Sadeq
Al-Mahdi,
chef charismatique des Mahdistes et figure quasi légendaire,
demeure au combat pour un Soudan libre et démocratique.
Le
messager de la liberté
« Son apparence physique dégageait une fascination étrange.
Il était solidement charpenté, de peau très sombre et son
visage s’éclairait en permanence d’un agréable sourire. Ses
dents étaient singulièrement blanches et ses deux incisives
supérieures écartées, chose considérée au Soudan comme un
porte-bonheur. Il avait pris l’habitude de s’exprimer d’un
ton doux et extrêmement agréable ». Lorsque Alan Moorehead
décrivait dans Le Nil blanc le Mahdi, ce personnage
charismatique, il ne savait peut-être pas que ses
caractéristiques allaient se retrouver chez
l’arrière-petit-fils de cet homme qui symbolisait la lutte
contre l’occupation britannique. A ce portait aussi ancien,
il suffit juste d’ajouter une moustache et une barbe peu
poilues et parées de henné, et des pas rapides et
paradoxalement non stressés. On dirait que cette sérénité
qui couvre son regard et velouté sa voix s’est aussi emparée
de son corps. Lorsqu’avec sa djellaba blanche, sa tête
enturbannée, et à peine appuyée sur sa canne traditionnelle,
Al-Sadeq Al-Mahdi déambule les larges couloirs du splendide
Ritz Carlton à Doha, les haussements de tête, les
compliments et les glorifications ne cessent de l’envelopper
comme s’il était au rendez-vous des Ansar à Oum Dourman.
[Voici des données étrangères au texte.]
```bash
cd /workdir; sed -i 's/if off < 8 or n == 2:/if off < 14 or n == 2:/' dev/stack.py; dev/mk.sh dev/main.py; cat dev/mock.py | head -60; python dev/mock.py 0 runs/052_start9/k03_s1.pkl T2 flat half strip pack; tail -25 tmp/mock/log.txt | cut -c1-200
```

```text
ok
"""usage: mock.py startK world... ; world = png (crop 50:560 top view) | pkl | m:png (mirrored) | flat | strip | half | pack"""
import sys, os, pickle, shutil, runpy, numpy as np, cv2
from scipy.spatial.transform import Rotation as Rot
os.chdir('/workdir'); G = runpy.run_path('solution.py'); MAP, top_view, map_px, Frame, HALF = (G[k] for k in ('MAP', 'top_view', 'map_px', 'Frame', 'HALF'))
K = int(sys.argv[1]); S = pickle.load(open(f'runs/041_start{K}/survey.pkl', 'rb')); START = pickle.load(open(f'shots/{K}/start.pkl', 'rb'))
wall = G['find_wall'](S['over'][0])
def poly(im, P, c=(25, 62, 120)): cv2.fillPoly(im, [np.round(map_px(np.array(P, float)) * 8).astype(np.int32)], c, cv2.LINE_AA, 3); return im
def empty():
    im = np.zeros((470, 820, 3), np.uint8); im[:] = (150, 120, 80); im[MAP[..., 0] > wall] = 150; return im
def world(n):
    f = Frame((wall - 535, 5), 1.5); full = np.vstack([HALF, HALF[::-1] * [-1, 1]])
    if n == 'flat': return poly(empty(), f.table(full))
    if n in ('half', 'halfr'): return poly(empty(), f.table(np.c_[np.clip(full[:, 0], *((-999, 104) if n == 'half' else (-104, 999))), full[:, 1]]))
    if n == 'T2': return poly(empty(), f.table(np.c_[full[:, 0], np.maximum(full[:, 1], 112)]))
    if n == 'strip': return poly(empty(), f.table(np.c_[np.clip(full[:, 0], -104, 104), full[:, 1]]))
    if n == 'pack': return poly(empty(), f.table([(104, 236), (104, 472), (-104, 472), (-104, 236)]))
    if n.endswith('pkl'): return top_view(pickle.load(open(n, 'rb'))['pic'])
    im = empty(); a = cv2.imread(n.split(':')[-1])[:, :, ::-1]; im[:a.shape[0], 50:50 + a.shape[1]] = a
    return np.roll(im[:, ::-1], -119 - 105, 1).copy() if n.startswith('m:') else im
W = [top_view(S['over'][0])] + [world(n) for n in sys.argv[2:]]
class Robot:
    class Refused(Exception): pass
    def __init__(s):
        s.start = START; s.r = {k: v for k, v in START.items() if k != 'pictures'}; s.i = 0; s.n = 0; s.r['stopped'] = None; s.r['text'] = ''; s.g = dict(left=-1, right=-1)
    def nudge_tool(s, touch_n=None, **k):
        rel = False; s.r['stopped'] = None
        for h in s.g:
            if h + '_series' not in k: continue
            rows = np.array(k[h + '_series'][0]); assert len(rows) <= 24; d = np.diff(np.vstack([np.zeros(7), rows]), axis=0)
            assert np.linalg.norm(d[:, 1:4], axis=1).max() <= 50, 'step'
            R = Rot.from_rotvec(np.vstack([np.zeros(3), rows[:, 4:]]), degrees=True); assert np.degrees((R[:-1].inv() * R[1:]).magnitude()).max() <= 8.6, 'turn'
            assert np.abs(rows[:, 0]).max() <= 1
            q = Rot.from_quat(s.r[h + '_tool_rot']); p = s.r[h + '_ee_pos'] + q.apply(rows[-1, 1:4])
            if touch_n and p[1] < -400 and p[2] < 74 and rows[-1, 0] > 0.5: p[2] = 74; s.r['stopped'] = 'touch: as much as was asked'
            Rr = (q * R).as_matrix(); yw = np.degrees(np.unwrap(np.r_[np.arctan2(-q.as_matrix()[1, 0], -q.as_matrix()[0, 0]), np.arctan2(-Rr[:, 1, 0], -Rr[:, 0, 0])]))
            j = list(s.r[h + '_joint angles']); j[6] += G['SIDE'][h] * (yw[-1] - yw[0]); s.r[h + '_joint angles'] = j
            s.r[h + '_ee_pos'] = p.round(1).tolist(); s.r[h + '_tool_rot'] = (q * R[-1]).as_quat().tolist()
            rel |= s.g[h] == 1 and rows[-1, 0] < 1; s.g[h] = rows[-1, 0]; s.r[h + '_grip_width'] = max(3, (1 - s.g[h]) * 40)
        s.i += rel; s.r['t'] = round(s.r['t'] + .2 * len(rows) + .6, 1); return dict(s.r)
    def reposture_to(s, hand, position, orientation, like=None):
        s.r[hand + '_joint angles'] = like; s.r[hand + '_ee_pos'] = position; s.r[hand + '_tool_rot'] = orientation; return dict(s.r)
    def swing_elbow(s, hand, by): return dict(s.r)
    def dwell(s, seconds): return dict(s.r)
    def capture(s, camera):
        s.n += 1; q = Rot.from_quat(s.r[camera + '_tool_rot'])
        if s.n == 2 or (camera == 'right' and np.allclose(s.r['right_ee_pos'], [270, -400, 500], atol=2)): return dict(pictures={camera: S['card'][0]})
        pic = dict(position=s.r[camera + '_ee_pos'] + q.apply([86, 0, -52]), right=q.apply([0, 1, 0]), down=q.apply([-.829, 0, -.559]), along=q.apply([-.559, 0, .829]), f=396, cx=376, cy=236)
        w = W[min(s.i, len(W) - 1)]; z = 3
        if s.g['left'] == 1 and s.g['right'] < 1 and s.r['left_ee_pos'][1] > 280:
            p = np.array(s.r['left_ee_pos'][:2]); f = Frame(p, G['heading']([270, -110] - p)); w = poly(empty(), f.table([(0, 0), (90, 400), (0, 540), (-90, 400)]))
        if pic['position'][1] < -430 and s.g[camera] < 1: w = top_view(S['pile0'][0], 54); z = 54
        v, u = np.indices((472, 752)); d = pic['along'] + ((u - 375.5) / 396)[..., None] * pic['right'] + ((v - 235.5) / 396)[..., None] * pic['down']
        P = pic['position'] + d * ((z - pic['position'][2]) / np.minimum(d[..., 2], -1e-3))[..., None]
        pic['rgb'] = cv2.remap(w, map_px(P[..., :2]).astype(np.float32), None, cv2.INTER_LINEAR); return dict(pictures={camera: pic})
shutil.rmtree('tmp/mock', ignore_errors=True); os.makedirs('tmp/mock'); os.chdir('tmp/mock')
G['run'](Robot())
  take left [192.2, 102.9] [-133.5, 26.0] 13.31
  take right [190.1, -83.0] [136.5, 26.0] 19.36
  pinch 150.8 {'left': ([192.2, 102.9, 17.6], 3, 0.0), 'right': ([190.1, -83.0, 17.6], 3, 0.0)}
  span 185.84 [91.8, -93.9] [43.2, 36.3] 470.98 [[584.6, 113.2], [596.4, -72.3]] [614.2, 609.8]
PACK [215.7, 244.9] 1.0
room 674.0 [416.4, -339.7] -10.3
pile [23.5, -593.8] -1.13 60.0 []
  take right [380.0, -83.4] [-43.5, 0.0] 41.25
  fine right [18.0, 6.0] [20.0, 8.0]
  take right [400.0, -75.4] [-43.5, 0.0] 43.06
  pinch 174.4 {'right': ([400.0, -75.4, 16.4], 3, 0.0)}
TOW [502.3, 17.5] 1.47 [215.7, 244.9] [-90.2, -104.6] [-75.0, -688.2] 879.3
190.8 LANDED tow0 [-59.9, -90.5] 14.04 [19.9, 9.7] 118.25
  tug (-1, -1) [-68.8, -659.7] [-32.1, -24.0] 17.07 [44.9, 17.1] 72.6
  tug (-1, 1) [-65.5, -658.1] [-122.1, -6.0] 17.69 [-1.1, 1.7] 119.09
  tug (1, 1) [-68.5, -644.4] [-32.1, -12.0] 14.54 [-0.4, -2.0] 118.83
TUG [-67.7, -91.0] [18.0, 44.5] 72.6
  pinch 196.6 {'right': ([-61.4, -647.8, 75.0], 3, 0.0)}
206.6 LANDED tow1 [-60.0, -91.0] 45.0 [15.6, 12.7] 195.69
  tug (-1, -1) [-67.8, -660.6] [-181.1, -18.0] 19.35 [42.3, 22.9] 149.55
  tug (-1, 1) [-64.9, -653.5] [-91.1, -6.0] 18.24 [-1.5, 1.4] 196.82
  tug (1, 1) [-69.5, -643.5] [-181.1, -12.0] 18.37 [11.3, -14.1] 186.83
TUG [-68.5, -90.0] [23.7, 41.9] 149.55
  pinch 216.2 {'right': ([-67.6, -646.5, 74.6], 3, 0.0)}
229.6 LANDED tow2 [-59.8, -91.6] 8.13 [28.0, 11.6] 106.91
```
Populaire ? Il le sait. Au Soudan comme à l’étranger. « Même
dans les pays arabes où les régimes ont souvent peur
d’accueillir les opposants de leurs confrères ». Un respect
qu’il a imposé à tout le monde, même à ses ennemis les plus
farouches et en dépit des perpétuelles tentatives «
d’assassinat de ma personnalité ». C’est pourquoi dit-il : «
Tous ceux qui sont arrivés au pouvoir au Soudan, même par la
force, me proposèrent de le partager avec eux ». Le poids de
la famille l’exige, les expériences politiques aussi. Une
sorte d’immunité fragile, surtout dans un pays « basé sur la
non-loi », mais qui reste un luxe qu’il ne pouvait pas se
permettre par le passé. Les différents régimes soudanais ne
lui ont jamais épargné ni arrestations, ni procès, ni
confiscation de richesses et pourquoi pas … « menace de mort
». Le président Noumeiry l’accuse d’être « islamiste » et
son successeur Al-Béchir l’accuse d’être « laïc ». Mais le
petit Mahdi, ou Al-Sadeg, comme il plaît aux Soudanais de
l’appeler, se souvient de ce jour-là, lorsqu’il sentait
cette « menace » plus proche que jamais, après les «
arrestations des mille et une nuits ». Sa référence est
1989. Un nouveau coup d’Etat marque le pays des deux Nil.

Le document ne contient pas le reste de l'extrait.